さきほどの式の左辺は、数の分配法則によって計算できて
\[ \begin{aligned} (a+b)^2&=(a+b)(a+b) \\ &=a(a+b)+b(a+b)\\ &=a^2+ab+ba+b^2 \\ &=a^2+2ab+b^2\end{aligned} \]
となることがわかります(これが公式の証明です)。分配法則というのは、
\[ \begin{aligned}c(a+b)=ca+cb\end{aligned} \]
\[ \begin{aligned}(c+d)(a+b)=c(a+b)+d(a+b)\end{aligned} \]
といった性質のことです。\((a+b)^2=a^2+2ab+b^2\)は、この分配法則の特殊なケース\(c=a,d=b\)にすぎません。
つまり、数の分配法則の扱いがわかっていれば、覚えようとしていた公式は覚えるほどでなく、簡単に導けることがわかります。このように、物事を関連付けることができれば、覚える量自体が少なくなります。
一見してバラバラの物事を覚えようとするのではなく、他の物事との共通点や違いを探していると、暗記は簡単になります。
これは一般的に、普遍的に考えるということです。具体的に考えた経験・題材が多くないと、関連付けるのは難しいでしょう。最初は、手の届くレベルから始めるのが良いと思います。
例えば、円の円周と面積、球の体積と表面積の公式は、微積分を知っていると相互に関連していることがわかります。たとえ微積分そのものを知らなくとも、相互に関係していると知れば、少しは覚えるのが楽になるでしょう。

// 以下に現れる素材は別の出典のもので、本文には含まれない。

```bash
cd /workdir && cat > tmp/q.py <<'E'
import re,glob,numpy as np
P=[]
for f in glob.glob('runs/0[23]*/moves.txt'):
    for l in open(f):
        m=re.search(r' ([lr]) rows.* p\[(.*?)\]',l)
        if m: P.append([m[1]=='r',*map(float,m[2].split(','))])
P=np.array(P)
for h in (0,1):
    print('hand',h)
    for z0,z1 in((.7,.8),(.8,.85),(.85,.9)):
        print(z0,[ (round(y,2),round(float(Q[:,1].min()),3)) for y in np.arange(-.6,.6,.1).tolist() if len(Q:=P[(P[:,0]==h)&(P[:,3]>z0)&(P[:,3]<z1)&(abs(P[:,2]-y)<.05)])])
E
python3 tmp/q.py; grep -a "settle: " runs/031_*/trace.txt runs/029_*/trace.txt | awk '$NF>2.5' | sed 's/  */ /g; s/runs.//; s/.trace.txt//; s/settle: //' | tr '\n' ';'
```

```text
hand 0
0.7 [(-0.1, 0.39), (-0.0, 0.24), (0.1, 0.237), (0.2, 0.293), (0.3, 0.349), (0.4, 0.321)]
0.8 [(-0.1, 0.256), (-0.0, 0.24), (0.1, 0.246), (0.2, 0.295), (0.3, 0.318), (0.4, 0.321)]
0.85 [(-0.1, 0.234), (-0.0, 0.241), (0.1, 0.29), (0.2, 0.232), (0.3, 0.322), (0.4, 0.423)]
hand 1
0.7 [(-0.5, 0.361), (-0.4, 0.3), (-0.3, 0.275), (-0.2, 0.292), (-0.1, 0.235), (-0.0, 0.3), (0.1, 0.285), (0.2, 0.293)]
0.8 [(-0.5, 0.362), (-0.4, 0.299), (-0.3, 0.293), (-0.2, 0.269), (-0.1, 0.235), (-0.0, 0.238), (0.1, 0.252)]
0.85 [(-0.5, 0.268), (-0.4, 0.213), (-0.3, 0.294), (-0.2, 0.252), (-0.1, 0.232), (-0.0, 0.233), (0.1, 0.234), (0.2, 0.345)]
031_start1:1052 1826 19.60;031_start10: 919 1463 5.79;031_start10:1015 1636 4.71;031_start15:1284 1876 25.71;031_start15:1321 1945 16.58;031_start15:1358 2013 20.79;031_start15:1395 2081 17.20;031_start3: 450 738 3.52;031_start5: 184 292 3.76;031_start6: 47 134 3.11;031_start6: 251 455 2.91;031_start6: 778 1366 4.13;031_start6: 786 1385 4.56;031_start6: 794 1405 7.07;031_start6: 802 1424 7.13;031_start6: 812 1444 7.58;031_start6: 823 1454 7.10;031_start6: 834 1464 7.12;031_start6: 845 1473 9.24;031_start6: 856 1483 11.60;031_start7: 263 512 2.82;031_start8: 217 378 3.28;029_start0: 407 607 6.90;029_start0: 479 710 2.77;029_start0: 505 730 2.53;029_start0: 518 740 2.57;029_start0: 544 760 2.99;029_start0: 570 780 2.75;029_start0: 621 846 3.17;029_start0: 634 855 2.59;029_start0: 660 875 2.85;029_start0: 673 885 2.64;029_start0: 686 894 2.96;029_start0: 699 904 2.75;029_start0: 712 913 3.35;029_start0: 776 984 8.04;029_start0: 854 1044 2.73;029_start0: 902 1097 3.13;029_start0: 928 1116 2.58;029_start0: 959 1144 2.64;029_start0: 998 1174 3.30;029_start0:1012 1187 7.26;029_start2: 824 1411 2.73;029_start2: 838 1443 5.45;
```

以上、数学における暗記との向き合い方、公式の覚え方について書いてきました。
暗記=何も見ずにアウトプットできることは、大事な力です。大学の数学の勉強発表(ゼミ)では、ノートを使わずに発表できるくらい理解することが求められます。そこで語呂合わせに頼るのには当然限界があるので、意味を捉えて暗記するのが大事です。そのコツは、具体化すること、関連付けることでした。
数学や公式の理解、暗記について、この記事が考えるきっかけになれば嬉しいです。